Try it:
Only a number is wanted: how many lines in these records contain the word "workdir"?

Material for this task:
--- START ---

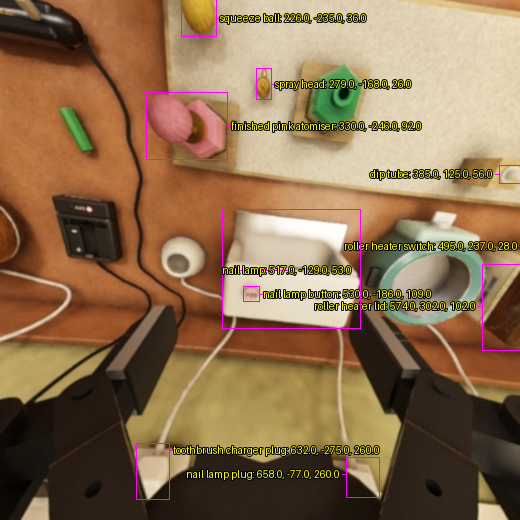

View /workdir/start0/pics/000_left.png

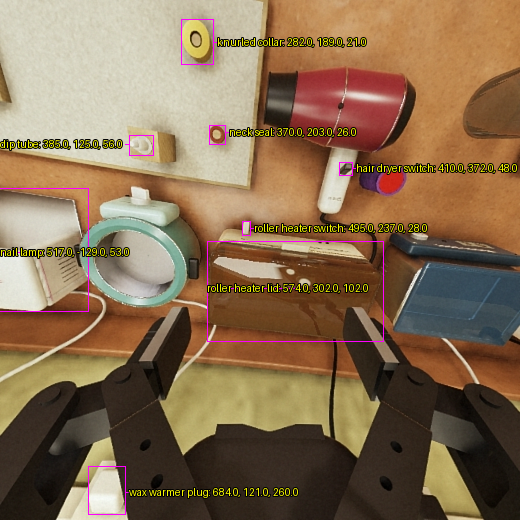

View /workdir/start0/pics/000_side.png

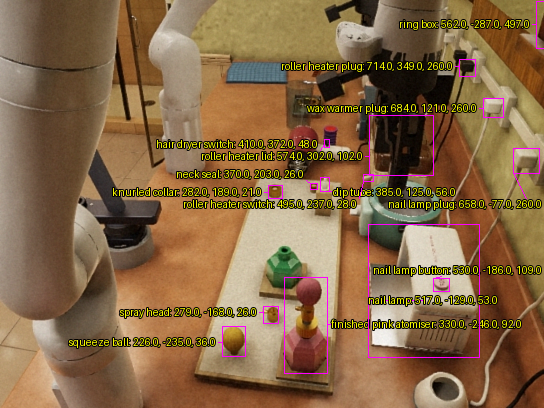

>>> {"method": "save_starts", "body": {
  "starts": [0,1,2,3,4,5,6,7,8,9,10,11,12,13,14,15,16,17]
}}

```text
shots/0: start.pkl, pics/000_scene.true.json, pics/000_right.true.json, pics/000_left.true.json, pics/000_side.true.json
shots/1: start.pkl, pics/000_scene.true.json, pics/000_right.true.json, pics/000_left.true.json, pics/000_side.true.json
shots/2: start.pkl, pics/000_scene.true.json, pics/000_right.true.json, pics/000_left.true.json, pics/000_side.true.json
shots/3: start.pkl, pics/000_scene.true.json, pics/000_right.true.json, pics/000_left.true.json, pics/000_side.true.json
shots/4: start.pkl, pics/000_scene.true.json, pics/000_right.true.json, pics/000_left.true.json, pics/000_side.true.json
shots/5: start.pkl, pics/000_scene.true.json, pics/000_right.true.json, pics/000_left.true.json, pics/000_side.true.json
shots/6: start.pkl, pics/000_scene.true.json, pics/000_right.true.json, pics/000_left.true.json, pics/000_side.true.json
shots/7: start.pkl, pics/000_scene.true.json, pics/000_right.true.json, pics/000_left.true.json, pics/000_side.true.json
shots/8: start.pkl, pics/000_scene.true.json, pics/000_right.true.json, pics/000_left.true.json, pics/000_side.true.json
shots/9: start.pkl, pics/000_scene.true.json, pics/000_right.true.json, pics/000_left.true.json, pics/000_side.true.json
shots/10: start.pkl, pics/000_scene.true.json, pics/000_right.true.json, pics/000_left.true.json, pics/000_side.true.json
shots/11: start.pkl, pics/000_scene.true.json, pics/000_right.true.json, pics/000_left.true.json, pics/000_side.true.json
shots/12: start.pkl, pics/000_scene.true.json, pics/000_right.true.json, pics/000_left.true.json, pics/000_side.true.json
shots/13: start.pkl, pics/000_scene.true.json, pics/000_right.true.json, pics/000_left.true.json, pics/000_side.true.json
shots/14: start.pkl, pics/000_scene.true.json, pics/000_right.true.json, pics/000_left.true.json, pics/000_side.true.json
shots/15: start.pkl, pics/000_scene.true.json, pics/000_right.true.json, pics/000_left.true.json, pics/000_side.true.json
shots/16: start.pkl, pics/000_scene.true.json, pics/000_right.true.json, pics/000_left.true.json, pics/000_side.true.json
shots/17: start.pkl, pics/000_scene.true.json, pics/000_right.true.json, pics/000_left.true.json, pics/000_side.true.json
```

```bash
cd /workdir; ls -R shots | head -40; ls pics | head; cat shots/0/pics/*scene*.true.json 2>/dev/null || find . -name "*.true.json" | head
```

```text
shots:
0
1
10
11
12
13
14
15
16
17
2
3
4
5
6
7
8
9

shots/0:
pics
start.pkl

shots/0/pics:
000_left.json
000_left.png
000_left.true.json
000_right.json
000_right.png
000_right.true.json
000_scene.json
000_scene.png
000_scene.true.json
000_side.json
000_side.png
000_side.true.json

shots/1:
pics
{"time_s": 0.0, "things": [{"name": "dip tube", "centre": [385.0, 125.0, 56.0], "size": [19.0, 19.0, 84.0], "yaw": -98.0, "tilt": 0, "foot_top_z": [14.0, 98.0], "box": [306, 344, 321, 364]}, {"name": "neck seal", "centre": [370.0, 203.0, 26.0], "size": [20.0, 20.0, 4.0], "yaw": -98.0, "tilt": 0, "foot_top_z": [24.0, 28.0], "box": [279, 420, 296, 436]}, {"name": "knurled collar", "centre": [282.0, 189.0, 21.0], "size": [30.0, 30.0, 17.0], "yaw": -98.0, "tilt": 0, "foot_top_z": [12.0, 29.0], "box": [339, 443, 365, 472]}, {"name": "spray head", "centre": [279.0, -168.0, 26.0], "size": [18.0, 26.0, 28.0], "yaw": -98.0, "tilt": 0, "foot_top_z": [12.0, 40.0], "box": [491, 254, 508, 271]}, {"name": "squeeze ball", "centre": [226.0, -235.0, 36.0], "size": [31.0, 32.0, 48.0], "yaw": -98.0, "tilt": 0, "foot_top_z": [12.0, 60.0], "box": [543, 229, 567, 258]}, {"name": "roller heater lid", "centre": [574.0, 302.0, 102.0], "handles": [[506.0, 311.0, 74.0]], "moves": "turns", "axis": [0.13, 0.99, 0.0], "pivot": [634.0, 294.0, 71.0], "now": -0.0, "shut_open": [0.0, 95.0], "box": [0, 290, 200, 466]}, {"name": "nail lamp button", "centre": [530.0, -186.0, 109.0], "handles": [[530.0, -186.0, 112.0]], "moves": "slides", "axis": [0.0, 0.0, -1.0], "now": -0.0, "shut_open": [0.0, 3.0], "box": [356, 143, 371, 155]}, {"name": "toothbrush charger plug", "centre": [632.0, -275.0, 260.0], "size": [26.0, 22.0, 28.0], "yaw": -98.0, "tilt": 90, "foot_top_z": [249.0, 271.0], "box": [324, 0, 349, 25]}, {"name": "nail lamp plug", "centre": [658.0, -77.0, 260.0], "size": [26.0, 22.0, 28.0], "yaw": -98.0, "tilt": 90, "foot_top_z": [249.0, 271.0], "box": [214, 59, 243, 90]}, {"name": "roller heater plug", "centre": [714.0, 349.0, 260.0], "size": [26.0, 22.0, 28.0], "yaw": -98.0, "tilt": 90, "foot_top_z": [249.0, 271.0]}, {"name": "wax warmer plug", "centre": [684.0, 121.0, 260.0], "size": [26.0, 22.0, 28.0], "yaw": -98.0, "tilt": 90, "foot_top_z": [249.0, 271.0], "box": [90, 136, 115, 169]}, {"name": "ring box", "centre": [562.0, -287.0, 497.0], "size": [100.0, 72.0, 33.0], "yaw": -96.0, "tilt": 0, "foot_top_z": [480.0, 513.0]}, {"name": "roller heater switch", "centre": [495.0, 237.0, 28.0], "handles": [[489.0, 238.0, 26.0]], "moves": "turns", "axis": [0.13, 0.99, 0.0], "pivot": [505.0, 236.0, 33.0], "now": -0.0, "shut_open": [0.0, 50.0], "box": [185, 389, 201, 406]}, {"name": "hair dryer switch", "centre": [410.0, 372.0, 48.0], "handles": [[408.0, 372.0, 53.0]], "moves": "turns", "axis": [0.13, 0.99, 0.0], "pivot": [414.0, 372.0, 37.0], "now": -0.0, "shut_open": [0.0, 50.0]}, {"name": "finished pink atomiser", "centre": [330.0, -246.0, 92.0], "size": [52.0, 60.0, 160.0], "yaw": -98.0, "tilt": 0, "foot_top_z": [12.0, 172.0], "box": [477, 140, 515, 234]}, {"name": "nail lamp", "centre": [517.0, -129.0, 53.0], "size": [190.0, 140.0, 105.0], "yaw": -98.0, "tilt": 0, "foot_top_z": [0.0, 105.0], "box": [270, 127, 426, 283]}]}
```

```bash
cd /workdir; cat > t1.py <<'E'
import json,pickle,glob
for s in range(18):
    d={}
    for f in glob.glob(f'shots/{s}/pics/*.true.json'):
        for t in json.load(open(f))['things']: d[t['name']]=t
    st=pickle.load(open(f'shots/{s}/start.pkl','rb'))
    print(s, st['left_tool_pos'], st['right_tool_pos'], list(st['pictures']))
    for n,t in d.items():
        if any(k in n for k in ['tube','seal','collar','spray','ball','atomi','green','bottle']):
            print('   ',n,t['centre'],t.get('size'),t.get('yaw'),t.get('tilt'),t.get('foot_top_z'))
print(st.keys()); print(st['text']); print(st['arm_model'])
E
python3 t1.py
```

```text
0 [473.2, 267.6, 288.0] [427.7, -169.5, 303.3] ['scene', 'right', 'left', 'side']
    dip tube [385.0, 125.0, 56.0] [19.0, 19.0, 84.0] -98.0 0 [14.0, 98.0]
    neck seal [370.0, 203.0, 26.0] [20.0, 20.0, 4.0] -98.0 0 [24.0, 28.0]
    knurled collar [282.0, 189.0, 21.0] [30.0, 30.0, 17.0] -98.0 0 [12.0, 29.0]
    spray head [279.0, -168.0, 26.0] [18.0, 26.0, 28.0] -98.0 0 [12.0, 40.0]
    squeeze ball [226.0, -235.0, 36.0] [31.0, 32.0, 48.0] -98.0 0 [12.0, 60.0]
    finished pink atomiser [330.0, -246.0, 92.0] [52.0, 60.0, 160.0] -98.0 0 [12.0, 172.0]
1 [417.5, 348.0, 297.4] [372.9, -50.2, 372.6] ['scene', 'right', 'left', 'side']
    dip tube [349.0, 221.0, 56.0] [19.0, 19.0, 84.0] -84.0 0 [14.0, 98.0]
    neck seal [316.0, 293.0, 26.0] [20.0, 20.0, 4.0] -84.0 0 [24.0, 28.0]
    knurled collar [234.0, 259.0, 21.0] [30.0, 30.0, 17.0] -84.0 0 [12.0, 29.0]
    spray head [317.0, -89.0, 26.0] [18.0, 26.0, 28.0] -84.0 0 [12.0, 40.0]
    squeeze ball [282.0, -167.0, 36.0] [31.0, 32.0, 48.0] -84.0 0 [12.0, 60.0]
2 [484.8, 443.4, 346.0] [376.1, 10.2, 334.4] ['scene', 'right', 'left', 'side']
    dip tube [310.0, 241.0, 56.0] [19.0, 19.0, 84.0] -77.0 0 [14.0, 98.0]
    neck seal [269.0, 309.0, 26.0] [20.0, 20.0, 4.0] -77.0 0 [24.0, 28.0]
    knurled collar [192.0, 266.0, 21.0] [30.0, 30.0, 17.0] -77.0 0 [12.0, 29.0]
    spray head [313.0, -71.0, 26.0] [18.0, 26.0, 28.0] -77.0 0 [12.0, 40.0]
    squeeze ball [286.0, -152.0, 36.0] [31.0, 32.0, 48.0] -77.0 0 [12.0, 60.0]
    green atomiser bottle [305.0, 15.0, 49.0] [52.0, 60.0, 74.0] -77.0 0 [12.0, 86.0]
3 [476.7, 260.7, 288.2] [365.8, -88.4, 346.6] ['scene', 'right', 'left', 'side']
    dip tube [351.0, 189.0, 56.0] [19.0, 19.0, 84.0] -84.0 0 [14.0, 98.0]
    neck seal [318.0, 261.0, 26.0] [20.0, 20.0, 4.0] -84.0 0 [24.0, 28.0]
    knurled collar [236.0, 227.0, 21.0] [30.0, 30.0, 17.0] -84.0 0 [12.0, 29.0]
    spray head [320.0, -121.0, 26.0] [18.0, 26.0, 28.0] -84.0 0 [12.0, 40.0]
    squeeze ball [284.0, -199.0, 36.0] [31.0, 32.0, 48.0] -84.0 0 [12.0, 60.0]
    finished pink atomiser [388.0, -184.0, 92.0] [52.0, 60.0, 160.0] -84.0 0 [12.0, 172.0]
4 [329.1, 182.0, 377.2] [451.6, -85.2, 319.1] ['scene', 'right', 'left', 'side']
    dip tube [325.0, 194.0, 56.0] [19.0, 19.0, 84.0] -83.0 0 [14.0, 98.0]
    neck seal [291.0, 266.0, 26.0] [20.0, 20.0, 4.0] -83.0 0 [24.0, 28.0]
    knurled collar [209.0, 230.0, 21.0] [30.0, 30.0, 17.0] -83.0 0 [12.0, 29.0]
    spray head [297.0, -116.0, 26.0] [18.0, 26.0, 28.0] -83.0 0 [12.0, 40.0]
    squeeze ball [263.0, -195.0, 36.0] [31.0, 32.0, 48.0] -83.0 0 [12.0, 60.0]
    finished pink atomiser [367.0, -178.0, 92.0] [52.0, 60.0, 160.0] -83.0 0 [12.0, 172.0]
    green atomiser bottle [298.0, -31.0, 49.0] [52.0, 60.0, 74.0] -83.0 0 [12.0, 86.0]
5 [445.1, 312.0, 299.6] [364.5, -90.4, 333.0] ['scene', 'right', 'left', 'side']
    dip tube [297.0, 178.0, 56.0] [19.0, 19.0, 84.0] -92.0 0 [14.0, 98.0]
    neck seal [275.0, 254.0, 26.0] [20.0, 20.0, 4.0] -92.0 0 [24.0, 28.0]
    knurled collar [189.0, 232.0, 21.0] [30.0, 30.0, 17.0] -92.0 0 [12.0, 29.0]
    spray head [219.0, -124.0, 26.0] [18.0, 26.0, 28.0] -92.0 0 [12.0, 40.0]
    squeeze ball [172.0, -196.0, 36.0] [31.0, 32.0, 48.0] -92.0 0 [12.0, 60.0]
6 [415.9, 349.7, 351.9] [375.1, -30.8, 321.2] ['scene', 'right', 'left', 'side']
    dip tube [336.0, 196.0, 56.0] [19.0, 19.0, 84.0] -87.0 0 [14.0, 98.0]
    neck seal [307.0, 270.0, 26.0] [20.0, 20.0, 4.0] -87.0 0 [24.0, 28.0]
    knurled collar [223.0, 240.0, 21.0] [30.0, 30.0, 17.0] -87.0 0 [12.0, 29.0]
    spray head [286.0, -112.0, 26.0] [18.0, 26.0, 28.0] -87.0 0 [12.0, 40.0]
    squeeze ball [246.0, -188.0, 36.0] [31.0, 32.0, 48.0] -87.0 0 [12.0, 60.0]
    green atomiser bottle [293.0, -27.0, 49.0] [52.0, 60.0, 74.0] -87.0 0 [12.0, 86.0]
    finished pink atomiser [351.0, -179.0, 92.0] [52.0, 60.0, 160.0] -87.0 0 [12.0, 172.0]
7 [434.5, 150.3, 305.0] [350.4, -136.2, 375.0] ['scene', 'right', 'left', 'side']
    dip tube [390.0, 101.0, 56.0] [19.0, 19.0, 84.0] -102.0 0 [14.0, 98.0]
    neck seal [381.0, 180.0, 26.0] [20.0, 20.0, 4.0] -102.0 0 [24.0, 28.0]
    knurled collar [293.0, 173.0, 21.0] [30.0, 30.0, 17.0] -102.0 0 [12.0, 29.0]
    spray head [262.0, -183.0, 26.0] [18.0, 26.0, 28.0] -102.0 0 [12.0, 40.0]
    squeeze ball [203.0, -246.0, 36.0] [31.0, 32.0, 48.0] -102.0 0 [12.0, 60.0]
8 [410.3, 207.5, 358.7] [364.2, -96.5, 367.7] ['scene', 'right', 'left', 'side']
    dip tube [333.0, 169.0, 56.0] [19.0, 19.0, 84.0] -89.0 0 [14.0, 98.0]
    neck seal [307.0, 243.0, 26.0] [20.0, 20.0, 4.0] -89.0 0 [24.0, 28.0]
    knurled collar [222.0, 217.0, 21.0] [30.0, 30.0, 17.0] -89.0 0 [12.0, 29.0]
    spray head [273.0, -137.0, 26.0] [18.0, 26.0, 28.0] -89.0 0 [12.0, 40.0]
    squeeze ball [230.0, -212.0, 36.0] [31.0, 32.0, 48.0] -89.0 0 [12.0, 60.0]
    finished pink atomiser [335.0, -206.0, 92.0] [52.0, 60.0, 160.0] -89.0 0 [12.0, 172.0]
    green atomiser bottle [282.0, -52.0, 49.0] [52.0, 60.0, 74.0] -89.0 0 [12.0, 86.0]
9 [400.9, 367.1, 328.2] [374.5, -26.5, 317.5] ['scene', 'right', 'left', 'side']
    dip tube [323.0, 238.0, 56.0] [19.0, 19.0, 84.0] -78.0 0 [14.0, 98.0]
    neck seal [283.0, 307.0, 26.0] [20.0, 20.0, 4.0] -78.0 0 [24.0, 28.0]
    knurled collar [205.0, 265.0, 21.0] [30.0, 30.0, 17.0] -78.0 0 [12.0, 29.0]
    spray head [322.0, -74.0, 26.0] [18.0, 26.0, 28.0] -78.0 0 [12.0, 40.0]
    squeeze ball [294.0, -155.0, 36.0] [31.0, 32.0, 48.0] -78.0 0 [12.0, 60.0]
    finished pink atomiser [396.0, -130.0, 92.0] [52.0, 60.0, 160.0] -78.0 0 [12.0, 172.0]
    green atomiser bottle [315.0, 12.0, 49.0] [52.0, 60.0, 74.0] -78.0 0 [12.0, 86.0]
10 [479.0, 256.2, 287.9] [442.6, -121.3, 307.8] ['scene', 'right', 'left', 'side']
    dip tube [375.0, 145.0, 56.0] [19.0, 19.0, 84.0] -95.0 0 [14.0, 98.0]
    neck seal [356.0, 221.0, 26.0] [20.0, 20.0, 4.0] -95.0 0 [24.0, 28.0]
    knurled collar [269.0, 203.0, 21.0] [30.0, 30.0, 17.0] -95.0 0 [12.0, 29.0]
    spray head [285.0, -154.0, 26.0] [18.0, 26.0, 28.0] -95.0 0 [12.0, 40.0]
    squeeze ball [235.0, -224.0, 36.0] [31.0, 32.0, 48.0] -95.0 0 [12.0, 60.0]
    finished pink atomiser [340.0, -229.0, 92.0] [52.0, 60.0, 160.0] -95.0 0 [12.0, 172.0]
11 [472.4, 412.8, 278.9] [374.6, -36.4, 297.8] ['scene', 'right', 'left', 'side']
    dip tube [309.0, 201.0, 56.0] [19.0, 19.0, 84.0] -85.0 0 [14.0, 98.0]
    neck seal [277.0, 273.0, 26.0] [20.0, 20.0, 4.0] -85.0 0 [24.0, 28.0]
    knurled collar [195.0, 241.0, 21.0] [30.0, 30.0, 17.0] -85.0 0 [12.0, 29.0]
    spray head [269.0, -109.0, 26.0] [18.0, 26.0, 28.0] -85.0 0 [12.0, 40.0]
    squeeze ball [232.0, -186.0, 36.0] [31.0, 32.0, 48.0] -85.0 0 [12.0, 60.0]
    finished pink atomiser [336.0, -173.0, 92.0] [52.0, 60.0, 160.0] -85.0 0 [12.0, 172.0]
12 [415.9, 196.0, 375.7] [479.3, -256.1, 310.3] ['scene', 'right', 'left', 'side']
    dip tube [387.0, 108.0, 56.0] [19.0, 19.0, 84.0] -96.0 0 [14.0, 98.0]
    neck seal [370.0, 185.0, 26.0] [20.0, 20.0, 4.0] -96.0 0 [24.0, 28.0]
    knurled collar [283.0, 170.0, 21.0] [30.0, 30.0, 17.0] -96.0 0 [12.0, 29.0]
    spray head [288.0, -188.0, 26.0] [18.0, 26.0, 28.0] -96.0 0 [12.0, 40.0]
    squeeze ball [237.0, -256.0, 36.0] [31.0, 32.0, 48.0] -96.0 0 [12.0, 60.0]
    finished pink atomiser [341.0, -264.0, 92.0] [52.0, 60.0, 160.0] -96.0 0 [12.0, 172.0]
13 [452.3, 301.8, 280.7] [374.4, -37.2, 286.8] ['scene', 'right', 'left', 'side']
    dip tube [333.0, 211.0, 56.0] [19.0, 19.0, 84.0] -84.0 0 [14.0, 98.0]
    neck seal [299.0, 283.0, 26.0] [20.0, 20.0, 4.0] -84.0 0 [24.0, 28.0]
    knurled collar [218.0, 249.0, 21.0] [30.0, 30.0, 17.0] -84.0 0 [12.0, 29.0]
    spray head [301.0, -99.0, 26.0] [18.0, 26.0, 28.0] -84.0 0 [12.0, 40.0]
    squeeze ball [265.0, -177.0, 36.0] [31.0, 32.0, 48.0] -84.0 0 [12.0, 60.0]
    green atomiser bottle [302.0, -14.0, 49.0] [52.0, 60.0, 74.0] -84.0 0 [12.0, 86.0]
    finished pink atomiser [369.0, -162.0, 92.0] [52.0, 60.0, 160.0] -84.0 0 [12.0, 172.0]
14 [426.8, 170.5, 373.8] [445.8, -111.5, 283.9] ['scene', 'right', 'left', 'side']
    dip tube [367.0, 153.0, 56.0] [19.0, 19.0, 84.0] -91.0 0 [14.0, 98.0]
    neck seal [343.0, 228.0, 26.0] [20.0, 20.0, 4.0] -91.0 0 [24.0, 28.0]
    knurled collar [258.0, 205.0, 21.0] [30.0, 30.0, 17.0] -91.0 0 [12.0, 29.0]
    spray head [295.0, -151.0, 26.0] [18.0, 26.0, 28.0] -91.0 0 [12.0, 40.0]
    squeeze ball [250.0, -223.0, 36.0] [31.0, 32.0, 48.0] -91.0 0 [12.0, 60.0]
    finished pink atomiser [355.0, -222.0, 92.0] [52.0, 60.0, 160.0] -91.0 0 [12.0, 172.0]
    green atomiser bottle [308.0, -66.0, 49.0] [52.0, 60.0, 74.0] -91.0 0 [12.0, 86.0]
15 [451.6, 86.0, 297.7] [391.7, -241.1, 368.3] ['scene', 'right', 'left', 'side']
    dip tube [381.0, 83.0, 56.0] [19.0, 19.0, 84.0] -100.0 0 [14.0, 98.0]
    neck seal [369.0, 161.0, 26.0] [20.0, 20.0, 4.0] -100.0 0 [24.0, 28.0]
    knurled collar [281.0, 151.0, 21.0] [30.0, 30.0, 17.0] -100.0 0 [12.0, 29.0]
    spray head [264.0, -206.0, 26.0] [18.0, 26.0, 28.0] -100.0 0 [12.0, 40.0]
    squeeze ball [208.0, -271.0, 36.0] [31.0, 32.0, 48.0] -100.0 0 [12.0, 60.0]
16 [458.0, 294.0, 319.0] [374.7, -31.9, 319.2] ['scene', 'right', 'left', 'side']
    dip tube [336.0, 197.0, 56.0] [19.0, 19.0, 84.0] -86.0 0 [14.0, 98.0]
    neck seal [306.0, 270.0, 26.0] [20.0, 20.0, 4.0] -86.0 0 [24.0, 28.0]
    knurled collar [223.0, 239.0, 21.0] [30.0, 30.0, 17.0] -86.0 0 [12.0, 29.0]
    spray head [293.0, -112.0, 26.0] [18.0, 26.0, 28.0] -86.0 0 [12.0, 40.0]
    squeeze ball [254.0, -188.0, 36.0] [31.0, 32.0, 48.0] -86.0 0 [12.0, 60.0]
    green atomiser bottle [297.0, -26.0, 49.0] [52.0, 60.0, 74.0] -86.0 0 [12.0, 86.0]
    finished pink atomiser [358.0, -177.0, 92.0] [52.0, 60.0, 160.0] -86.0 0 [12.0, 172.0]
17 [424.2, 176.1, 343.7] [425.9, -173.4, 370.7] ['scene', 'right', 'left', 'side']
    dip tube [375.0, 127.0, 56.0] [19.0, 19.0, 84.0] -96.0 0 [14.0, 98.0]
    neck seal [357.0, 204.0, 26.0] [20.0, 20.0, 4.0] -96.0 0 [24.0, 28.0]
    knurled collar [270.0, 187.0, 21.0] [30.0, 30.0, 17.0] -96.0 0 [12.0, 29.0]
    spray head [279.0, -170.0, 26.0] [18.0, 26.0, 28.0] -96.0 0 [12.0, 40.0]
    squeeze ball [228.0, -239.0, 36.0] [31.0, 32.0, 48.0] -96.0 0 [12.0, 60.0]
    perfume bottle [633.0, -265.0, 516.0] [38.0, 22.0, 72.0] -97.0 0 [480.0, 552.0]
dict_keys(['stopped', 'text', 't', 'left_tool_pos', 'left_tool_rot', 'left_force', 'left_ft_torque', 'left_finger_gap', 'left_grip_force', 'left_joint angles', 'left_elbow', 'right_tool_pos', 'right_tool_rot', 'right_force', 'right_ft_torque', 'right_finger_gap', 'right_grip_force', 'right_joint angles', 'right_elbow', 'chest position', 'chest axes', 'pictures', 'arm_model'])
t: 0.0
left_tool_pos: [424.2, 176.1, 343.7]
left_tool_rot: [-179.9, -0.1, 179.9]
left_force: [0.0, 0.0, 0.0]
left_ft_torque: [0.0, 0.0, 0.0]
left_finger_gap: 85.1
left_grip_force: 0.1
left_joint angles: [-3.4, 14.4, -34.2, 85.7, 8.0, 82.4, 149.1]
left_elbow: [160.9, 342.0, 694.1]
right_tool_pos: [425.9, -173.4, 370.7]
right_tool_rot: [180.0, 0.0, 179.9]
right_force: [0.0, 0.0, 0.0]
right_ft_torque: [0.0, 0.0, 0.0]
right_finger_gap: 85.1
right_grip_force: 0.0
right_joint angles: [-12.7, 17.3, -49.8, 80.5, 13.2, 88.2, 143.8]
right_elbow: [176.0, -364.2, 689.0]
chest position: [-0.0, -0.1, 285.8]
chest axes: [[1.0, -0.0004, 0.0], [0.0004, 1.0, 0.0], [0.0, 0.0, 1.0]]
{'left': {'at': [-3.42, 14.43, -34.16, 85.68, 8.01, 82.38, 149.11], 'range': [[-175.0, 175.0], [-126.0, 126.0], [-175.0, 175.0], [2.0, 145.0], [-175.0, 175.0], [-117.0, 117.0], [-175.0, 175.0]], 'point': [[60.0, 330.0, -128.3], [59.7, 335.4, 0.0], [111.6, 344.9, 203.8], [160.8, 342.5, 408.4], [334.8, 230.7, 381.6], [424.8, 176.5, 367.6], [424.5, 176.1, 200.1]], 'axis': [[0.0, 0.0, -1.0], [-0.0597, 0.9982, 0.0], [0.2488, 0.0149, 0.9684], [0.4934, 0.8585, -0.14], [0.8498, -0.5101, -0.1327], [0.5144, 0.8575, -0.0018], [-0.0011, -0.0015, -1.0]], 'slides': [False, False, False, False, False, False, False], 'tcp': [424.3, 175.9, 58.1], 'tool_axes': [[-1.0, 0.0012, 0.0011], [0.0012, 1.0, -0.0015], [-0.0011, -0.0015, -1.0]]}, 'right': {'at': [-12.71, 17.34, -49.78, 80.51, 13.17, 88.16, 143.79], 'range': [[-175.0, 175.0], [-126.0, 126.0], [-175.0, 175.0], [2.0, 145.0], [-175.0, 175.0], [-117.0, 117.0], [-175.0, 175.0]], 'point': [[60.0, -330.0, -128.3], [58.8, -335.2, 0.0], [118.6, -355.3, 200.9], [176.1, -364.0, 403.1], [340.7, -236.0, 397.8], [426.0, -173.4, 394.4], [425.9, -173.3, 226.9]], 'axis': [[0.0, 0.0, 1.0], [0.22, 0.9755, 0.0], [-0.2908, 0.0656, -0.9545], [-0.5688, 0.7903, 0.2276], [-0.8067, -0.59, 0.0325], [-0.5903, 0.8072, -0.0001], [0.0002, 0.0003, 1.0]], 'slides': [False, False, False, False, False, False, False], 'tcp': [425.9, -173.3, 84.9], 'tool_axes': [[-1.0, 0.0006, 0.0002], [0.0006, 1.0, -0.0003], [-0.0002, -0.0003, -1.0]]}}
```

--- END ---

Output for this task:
4